Of course, this projection betrayed a complete cluelessness about the nature of corruption in the contemporary world. Corruption today is not a question of personal traits, but its real nature is systemic. It arises out of neoliberal economic policies where the State itself is not bound by accountability towards citizens but to the dynamics of the market and the corporates whose only accountability is towards the shareholders of their respective corporate entities. Obviously, this corporate freedom needed constant facilitation from the State. Therefore, it was impossible to fight corruption without defending the rights of the citizens. All that was glossed over with demagogy for an abstract commitment to ‘hard work’, as opposed to ‘Harvard’ and its intellectual attributes.

This was a ruse to protect and secure the interests of corporate cronies who would disproportionately benefit from such a course of action. It was also clear that the games of such corporates would enrich the BJP and its allies, and the principle of quid pro quo would be all-pervasive in defining the direction of the government.
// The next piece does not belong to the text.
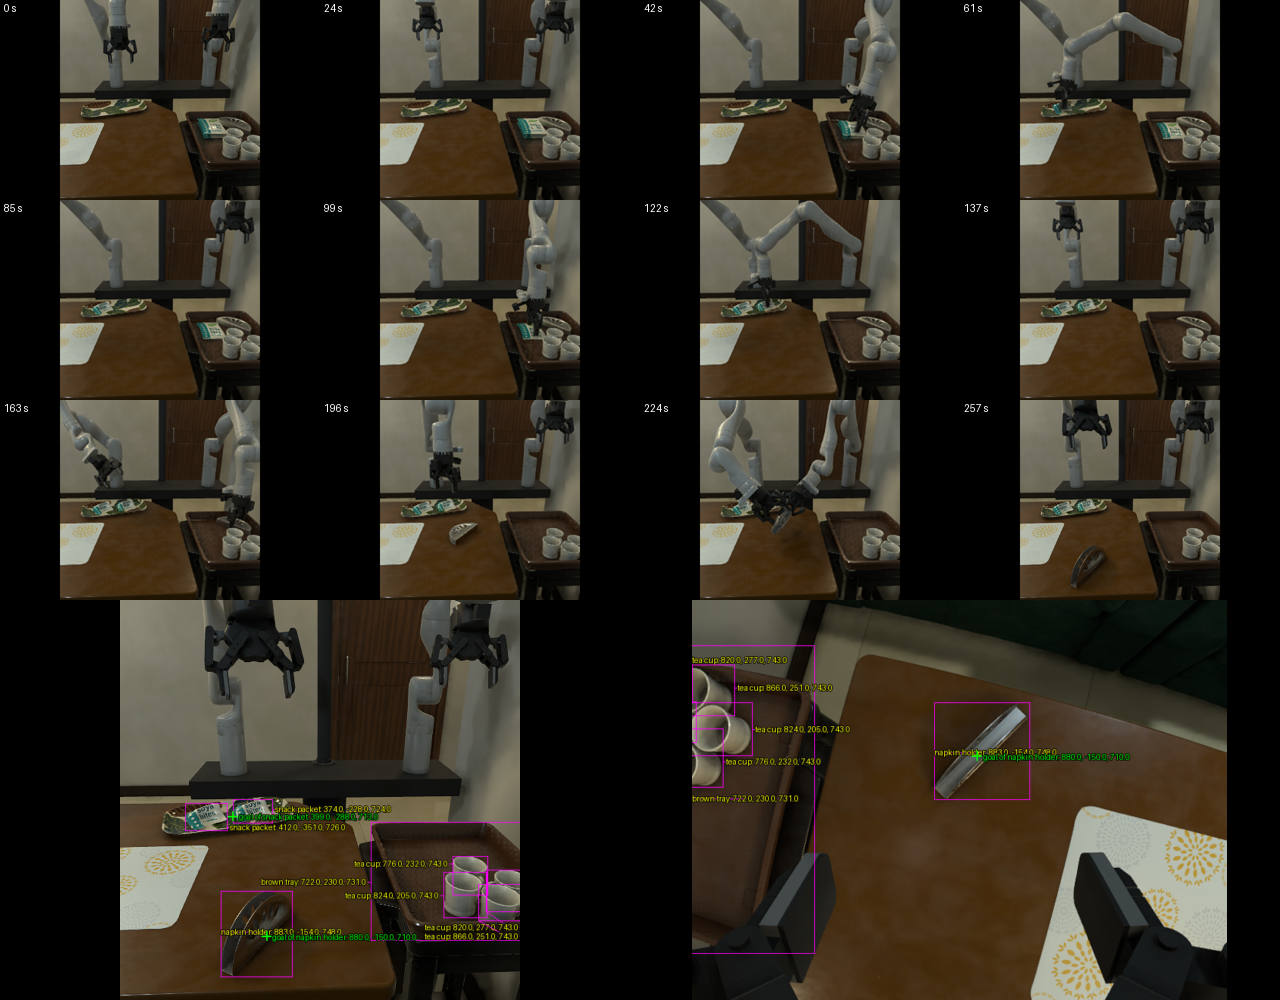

The catchphrase dished out by the slogan-mongering regime was ‘minimum government and maximum governance’; no tax burden on the corporates and ensuring the freedom to earn profits. The electoral bond scheme was introduced to extract a part of this State-sponsored facilitation for the ruling party. Therefore, from day one, we had described this process as the legalisation of political corruption. It is heartening that the facts and data that are exploding lifting the veil of secrecy vindicate our initial assertion and the relentless principled struggle that we have waged. The SC directed disclosure of alphanumericals of bonds bought and received will actually leave nothing for imagination.

WHAT HAS BEEN REVEALED?

The brute majority of the government had been deployed in full force to stonewall every concern when the EB scheme was aggressively pursued. The claim that electoral bonds would be instrumental for cleansing campaign finance, always considered as the key question in any parliamentary democracy, has now come unstuck. Without even defining, not to speak of regulating, the source of electoral funding and a similar absence of any regulatory oversight on its end-use, it was tailor-made for manipulation and misuse. All critical arguments against the scheme were bulldozed.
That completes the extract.